When We Long For Idols

The Way of the Cross ( Matt. 8: 34-38, NIV)
34 Then he called the crowd to him along with his disciples and said: “Whoever wants to be my disciple must deny themselves and take up their cross and follow me. 35 For whoever wants to save their life will lose it, but whoever loses their life for me and for the gospel will save it. 36 What good is it for someone to gain the whole world, yet forfeit their soul? 37 Or what can anyone give in exchange for their soul? 38 If anyone is ashamed of me and my words in this adulterous and sinful generation, the Son of Man will be ashamed of them when he comes in his Father’s glory with the holy angels.”

As I read through this part of Matthew this morning, and after listening to one of Billy Graham’s crusade sermons from many years ago, I began to meditate on the specifics of what I had gathered from the two. It was clear to me that a huge part of denying oneself is to deny the idolatry we so desperately tend to chase after.

‘Gaining the whole world’ is the driving force within the natural man. Is it not? We may not necessarily — literally — want to gain the whole world, but we do strive to gain what we want out of life. Whether that gain is of a simple factor, or a great gain of making a name or title of oneself. We want control.

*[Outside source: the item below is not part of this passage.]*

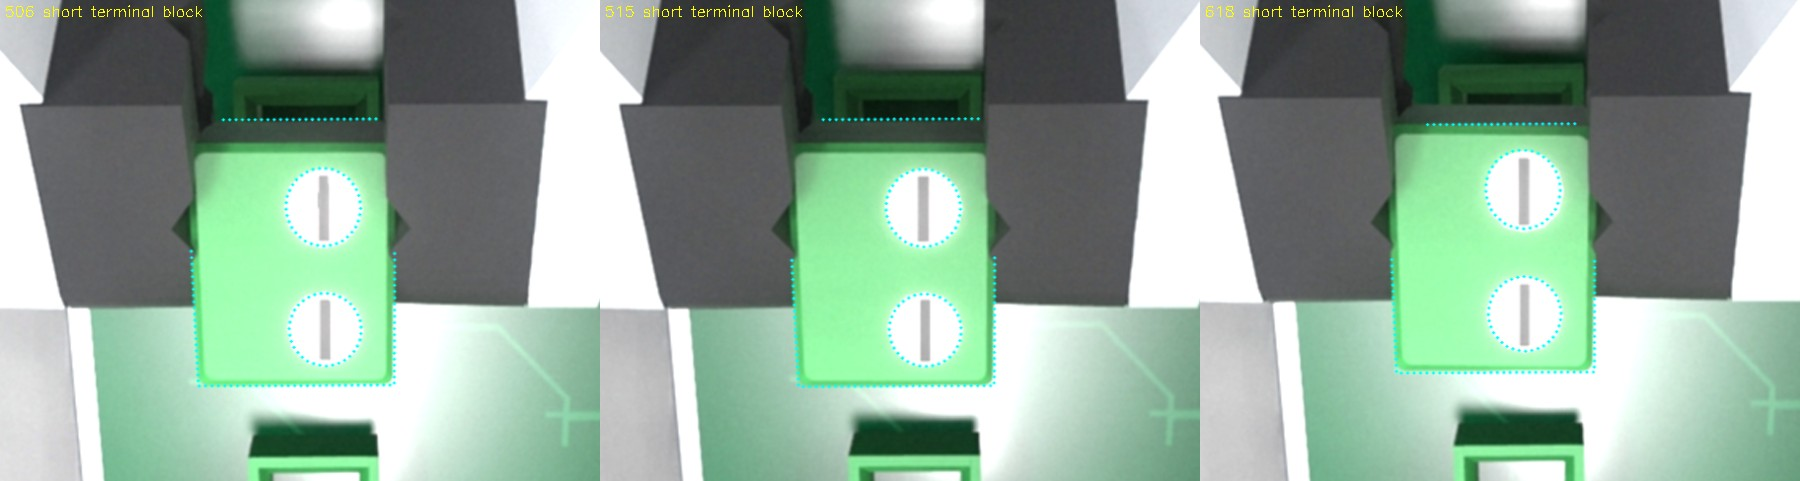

Think about it. Most are constantly trying to gather the accomplishments to place under their belt of individuality. But, for what? Is it for the world to see — as we live in a world that is built upon competition? Is it to fill the empty place within us that we believe we can satisfy with that certain (insert your fill here)? Is it the satisfaction one can get by having more than the next, as the egoic mind takes the winning place among the players?

I believe it is all of the above.

I believe the pride we all possess is exactly what Jesus was telling the crowd to let go of as He spoke to them that day. He said that they must, “deny themselves”. As He said they must take up their cross (crucify the prideful flesh), and follow Him (look to THE TRUTH, which is Him: the embodiment of truth in all of heaven and earth), He soon followed up with the question:

What good is it for someone to gain the whole world, yet forfeit their soul?

This is the rhetorical question I have been pondering this morning.

When we gain: The riches, the titles, the materials, the achievements, the hundreds, or thousands, or even millions of gains within this world (outside of His eternal world and the world we inherit in Him within this fallen world), are we remembering where these things have come from? I heard the famous Samuel L. Jackson say something along the lines of his accomplishments not coming from a God, but rather, them coming from his hard work. This example is the epitome of the type of pride, and in my view this morning, idolatry, Jesus was speaking of.

For whoever wants to save their life will lose it, but whoever loses their life for me and for the gospel will save it.

I think the man or woman without Jesus is very blind. I believe they wholeheartedly believe that everything comes directly from their achievements, and God has absolutely nothing to do with it. They don’t see the gifts that He has provided — beginning with the gift of life they have been granted, all the way down to the opportunity of eternal life through Christ when they have run the course. They think they are dead when they are dead, and everything is just a gain or loss while experiencing the way they perceive the thing called life. They reject the words, “For whoever wants to save their life will lose it, but whoever loses their life for me and for the gospel will save it.” They reject God. They continue to lose — everything is considered a loss in one fashion or another, simply because they didn’t win. Nothing is ever satisfying outside of that win or gain, and the pat on the back becomes the only God they need.

The idolatry in all of this? Well, the majority don’t have a shrine in their backyard that they run to to worship (or maybe they do??), but they do have the entertainment of the world, or, as I had mentioned, the accomplishments accredited to self, and the many things that take the place of God being first in their lives — whether it be money, lust, intellect, materials, etc.

God commanded that we not have any other Gods before Him. I encourage you to take a look at the first two Commandments in Exodus 20. I encourage you to take a look at your life and really work on weeding out the pride and idolatry within it. Christ has forgiven you, but shouldn’t you serve Him in spirit and truth? Do you know His Spirit? Do you know His truth? Are you forfeiting your soul for your gain?

 

 

 

One thought on “When We Long For Idols

  1. Atheism in the informal sense is a profoundly religious attitude. An attitude in life of total trust of letting go. When we form images of god they are all really exhibitions of our lack of faith—something to hold on to, something to grasp. Religion tops the list in idolatry.